„Menschen wünschen eine starke zweite Säule“

Roland Rudolph
Valida-CEO Martin Sardelic erläutert die erforderlichen Maßnahmen, um das österreichische Pensionssystem zukunftsfähig und generationengerecht zu gestalten.

Von Martin Mühl

Die Regierung hat sich auf eine Pensionserhöhung geeinigt, die im Durchschnitt unter der Inflation liegt. Aber auch abgesehen davon fürchten viele, dass sich nach ihrem Erwerbsleben eine Lücke auftut, die durch den demografischen Wandel verstärkt wird. Betriebliche Vorsorge kann dem entgegenwirken.

Zurzeit wird auf politischer Ebene sehr viel über Pensionen diskutiert. Wie schätzen Sie die Zukunftsperspektive der Erwerbstätigen von heute ein?

Martin Sardelic: Wir haben kürzlich das Institut Spectra beauftragt, genau diese Frage an die Menschen in Österreich zu stellen. Das Ergebnis ist ernüchternd. Sieben von zehn Befragten glauben nicht, von ihrer späteren staatlichen Pension gut leben zu können. Ich kann die Sorgen der Menschen gut nachvollziehen. 

Infolge der demografischen Veränderungen verringert sich kontinuierlich das Verhältnis von Erwerbstätigen zu Pensionisten. Gemäß Prognosen von Statistik Austria wird sich die demografische Lage bis zum Jahr 2040 so entwickeln, dass einem Pensionisten künftig nur noch zwei Menschen im erwerbsfähigen Alter gegenüberstehen. 

Nach meiner Einschätzung ist das staatliche Umlageverfahren künftig – und teilweise bereits gegenwärtig – oftmals nur mehr in der Lage, einen Grundbedarf zu decken.

Welche Änderungen sind erforderlich, um unser Pensionssystem zukunftsfähig zu gestalten?

Die Stärkung der zweiten Säule, der betrieblichen Vorsorge, würde wesentlich zur Stabilisierung des Pensionssystems beitragen. Derzeit verfügt nur etwa jeder vierte Arbeitnehmer über eine Pensionskassenlösung durch den Arbeitgeber. Lediglich 4 % der laufenden Pensionen werden durch die zweite Säule finanziert. 

Die Umfrage von Spectra zeigt, dass die österreichische Bevölkerung eine umfassende Stärkung des Pensionssystems befürwortet. Im Durchschnitt wünschen sich die Befragten, dass der Anteil der zweiten Säule auf 26 % steigt.
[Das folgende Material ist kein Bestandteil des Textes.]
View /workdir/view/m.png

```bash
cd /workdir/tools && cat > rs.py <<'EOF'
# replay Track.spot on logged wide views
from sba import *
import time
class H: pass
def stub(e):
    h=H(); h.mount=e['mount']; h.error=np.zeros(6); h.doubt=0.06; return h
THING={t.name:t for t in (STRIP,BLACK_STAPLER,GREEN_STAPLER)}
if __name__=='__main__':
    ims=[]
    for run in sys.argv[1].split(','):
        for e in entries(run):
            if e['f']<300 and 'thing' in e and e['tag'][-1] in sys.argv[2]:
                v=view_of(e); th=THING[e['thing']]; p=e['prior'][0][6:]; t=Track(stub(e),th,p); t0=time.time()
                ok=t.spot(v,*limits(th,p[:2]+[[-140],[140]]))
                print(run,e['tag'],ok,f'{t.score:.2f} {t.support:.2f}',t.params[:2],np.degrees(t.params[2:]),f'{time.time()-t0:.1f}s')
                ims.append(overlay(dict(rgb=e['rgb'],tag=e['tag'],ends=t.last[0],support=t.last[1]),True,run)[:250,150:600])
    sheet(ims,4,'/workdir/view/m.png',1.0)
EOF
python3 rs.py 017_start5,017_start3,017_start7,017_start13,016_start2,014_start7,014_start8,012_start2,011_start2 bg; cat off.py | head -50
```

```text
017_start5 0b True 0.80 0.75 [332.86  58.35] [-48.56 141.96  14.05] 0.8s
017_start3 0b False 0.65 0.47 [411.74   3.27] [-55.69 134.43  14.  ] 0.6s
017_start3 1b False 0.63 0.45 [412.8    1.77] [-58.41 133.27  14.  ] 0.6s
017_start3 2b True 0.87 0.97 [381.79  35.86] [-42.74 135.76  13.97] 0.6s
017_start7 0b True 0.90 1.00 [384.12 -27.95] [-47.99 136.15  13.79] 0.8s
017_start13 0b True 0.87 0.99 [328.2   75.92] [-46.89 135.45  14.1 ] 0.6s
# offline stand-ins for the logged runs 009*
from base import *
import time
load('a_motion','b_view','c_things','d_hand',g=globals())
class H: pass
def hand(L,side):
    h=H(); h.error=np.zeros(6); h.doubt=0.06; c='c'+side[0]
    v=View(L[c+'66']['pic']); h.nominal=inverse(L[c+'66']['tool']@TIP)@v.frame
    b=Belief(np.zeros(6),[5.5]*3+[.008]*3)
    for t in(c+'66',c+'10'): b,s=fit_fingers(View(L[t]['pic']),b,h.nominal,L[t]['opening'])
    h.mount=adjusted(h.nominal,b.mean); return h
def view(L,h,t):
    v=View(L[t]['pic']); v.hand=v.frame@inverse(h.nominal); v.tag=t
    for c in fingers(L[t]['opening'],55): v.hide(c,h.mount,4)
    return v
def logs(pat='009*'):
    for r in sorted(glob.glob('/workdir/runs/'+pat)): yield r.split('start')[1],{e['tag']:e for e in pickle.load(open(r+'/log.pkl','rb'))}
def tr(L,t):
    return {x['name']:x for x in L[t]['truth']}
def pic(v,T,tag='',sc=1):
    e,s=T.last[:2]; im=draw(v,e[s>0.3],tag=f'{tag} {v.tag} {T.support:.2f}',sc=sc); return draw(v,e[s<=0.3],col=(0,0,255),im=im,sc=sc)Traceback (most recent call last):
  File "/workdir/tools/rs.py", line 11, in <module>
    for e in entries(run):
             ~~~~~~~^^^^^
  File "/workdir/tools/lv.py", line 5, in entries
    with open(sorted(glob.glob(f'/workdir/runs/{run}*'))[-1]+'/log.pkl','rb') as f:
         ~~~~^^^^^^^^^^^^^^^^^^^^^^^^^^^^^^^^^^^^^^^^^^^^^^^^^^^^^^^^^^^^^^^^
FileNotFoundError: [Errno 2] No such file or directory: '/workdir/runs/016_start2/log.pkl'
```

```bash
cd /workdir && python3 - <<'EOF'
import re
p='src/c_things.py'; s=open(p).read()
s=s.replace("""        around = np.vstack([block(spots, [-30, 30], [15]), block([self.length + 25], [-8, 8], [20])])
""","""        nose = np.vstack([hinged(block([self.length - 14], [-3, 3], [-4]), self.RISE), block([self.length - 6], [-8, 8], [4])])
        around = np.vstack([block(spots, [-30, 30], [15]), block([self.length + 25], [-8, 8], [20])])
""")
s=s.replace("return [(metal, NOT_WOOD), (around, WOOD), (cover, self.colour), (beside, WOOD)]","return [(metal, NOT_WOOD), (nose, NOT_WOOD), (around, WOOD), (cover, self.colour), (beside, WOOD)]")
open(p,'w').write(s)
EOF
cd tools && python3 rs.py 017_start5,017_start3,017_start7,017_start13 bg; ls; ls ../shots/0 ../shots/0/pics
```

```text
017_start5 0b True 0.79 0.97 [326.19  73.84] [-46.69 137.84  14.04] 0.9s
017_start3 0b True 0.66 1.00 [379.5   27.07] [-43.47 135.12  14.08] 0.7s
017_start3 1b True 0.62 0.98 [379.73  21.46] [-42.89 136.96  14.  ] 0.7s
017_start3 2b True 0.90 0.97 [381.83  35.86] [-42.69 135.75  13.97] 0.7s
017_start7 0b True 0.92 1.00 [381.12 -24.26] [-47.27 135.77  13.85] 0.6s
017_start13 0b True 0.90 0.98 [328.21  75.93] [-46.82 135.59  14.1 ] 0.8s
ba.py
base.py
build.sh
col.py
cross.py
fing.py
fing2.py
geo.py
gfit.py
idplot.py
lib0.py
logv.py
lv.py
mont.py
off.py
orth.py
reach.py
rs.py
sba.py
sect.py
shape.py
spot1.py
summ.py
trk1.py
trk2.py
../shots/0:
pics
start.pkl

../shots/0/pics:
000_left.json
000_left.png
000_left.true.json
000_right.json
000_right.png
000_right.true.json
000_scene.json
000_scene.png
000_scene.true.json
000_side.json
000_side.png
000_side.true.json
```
Knapp sieben von zehn Befragten fordern verpflichtende betriebliche Vorsorgelösungen für jeden Arbeitnehmer.

Wie kann man diese Forderungen umsetzen?

Unter optimalen Voraussetzungen sollten betriebliche Vorsorgelösungen in sämtlichen Kollektivverträgen berücksichtigt werden. Um die Möglichkeit zu schaffen, dass jeder seinen individuellen Beitrag zur Erhöhung der Zusatzpension leisten kann, wäre ein gesetzlicher Anspruch auf die Umwidmung von Gehaltsanteilen als Beitrag in eine Pensionskasse erforderlich. 

Aktuell können sowohl Arbeitnehmer als auch Selbstständige ihre Abfertigung Neu als lebenslange steuerfreie Zusatzpension nutzen, was ich für eine empfehlenswerte Option halte.